By God’s mercy we have freedom in Christ, but this freedom is not merely given to us so that we might breathe clean, clear spiritual air now that we have been redeemed from the bondage of a religious prison. We are not free merely for ourselves, so that we might luxuriate in the life that Jesus lives in us.
It is an incredible, unbelievable blessing to be free in Christ, but it’s not enough to give thanks for what has happened in our lives alone. Jesus is not the new Moses, setting us, as one of many captives, free, merely so that we might be free. There’s more to freedom in Christ than that.
Freedom in Christ is a cause, it’s a dynamic message, it’s a spiritual imperative and a divine revolution. We who know freedom in Christ, we who have come to a deeper and more profound relationship in and with God are charged with sharing that same message.

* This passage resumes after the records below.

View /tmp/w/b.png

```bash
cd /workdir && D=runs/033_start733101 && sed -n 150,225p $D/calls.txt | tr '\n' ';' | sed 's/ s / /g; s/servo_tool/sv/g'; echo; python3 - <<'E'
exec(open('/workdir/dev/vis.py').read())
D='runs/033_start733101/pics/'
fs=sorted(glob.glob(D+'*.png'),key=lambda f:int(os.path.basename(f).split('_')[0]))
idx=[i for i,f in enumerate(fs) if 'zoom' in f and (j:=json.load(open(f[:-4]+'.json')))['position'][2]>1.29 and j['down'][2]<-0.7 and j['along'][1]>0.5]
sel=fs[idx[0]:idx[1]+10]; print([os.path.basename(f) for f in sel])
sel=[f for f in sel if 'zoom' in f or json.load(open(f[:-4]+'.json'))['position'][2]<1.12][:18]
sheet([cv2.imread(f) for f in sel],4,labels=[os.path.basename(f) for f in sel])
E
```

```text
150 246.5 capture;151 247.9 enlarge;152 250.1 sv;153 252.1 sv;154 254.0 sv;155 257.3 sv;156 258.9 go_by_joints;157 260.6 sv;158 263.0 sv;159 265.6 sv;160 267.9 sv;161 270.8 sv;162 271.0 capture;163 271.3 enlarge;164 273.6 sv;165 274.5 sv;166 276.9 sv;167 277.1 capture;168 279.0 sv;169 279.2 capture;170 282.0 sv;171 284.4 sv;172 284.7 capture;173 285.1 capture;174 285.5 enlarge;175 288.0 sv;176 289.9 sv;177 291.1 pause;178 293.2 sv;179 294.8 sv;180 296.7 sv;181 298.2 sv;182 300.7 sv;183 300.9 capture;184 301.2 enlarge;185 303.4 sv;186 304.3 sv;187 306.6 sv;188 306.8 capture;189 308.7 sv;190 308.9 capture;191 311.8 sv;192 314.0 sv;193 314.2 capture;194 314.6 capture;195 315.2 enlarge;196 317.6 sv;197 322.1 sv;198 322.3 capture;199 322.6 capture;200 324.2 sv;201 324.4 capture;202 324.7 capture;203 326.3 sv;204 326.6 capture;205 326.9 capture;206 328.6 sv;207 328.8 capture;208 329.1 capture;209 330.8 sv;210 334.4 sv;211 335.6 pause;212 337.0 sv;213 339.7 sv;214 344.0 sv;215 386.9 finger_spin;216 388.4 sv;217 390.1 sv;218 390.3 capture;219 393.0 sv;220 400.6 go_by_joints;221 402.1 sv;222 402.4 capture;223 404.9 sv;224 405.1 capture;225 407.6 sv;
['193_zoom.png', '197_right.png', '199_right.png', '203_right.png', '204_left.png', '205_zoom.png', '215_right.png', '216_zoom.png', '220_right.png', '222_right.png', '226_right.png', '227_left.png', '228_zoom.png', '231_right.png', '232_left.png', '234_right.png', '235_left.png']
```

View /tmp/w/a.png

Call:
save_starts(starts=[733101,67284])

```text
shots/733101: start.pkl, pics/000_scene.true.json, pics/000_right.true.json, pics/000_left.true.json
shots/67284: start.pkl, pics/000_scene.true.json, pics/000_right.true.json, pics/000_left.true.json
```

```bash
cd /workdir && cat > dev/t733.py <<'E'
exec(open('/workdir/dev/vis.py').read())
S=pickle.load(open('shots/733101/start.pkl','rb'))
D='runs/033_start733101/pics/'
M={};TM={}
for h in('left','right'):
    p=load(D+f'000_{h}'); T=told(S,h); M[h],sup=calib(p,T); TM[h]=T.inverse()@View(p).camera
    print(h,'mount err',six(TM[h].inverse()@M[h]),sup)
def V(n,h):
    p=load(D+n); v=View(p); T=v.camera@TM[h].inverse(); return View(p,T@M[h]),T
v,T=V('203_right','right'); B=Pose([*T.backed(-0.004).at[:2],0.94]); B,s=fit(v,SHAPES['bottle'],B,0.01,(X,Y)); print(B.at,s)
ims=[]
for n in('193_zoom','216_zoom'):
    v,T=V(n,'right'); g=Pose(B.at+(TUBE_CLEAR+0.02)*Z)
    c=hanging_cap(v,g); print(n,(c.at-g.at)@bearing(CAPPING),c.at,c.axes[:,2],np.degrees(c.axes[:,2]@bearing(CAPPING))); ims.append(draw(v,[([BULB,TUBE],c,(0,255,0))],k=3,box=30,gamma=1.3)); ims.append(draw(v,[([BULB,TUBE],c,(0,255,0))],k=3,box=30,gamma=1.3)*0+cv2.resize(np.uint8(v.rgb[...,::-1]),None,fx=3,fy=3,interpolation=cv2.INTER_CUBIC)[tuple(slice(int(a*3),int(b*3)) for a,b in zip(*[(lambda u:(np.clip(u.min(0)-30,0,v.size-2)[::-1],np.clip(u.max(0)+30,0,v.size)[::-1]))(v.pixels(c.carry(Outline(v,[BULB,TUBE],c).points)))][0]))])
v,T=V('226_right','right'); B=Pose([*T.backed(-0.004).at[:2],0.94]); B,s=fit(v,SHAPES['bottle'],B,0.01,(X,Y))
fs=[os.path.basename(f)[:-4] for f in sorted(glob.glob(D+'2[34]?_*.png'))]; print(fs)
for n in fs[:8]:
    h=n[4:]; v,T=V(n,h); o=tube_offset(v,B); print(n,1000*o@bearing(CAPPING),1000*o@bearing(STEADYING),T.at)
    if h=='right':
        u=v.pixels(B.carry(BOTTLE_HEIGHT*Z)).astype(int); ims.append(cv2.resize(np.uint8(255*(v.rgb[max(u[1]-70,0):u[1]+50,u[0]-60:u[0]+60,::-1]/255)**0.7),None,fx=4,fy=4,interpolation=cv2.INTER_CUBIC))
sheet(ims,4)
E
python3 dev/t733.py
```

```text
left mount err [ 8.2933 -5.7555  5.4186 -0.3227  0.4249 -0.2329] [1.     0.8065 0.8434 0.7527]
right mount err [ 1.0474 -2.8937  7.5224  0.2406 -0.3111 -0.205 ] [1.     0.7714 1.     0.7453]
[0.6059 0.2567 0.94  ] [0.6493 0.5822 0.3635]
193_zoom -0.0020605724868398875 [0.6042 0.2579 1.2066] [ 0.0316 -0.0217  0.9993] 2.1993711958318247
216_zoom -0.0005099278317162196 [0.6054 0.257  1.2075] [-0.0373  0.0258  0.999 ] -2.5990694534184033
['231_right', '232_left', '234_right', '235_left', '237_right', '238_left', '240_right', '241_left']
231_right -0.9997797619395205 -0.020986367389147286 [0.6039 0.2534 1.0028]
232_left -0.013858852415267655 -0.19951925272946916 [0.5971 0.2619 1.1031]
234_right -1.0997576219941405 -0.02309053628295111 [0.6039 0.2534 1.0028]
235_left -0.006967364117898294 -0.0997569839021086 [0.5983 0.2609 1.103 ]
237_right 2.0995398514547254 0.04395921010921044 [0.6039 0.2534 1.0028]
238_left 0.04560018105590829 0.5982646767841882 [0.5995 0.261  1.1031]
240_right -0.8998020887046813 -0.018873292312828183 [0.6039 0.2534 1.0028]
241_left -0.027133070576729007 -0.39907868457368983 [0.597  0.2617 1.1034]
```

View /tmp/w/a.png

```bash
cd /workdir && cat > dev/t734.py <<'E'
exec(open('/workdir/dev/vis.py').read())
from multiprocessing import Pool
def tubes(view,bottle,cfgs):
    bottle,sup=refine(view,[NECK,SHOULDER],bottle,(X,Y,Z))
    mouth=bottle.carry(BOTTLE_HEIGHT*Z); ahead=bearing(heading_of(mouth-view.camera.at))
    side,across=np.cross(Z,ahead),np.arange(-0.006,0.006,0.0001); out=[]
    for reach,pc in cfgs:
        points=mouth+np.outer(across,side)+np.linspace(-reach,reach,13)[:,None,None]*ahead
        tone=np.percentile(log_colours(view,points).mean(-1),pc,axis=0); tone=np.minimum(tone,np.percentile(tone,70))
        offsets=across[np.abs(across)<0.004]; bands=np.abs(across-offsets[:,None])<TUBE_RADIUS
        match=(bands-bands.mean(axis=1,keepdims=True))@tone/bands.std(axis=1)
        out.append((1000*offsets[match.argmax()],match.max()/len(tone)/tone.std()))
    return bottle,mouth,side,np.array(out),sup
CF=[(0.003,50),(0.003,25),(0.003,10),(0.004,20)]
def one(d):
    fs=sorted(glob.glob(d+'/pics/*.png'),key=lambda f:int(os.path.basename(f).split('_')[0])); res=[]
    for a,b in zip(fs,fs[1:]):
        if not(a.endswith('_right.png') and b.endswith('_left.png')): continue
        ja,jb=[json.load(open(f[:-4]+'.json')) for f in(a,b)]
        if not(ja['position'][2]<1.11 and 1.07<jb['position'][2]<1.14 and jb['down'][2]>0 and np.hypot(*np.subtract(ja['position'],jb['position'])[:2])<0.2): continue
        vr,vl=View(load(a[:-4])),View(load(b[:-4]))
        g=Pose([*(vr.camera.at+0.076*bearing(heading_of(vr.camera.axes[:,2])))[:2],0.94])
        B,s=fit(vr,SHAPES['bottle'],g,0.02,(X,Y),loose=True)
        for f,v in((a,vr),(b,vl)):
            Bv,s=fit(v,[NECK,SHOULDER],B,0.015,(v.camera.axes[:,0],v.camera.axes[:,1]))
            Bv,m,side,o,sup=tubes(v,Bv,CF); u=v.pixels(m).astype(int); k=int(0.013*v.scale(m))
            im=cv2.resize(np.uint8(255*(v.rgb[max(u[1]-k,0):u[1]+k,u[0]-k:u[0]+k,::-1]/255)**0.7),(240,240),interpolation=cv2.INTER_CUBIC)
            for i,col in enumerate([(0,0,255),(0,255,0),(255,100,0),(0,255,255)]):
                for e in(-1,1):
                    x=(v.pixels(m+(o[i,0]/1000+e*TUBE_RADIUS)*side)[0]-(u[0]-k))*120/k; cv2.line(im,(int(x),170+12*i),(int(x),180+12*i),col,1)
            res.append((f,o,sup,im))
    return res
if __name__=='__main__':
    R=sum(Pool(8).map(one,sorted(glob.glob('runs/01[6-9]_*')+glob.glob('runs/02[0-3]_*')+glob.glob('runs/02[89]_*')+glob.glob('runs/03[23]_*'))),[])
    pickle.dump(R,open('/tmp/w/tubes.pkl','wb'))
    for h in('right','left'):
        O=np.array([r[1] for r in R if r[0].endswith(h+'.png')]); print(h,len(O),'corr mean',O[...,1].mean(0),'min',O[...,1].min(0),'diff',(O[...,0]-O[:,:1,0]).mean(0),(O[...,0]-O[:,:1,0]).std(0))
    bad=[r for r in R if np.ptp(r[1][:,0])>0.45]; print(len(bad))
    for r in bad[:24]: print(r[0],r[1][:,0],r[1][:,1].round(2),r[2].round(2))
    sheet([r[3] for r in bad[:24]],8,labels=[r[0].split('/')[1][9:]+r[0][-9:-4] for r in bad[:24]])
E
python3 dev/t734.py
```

We all know friends, neighbors and family who still drag the chains of religion after them, who cannot see Jesus because they have a veil over their face.
How can we simply enjoy freedom in Christ while not being profoundly moved by the plight of others who toil in religious salt mines? We have the priceless privilege of being one of God’s tools, a tool he might see fit to use to help release spiritual slaves.
Stand up for the freedom you have been given. Let it sound from every hill and every mountain. Let every city, every town, every village, let every church, let every religious group, let every cult or sect, let everyone who finds themselves with a negative and erroneous impression of who the God of the Bible really is, let them all, in God’s way and with God’s grace, according to his will and his time, come to know and see Jesus.
By God’s grace, let the captives go free!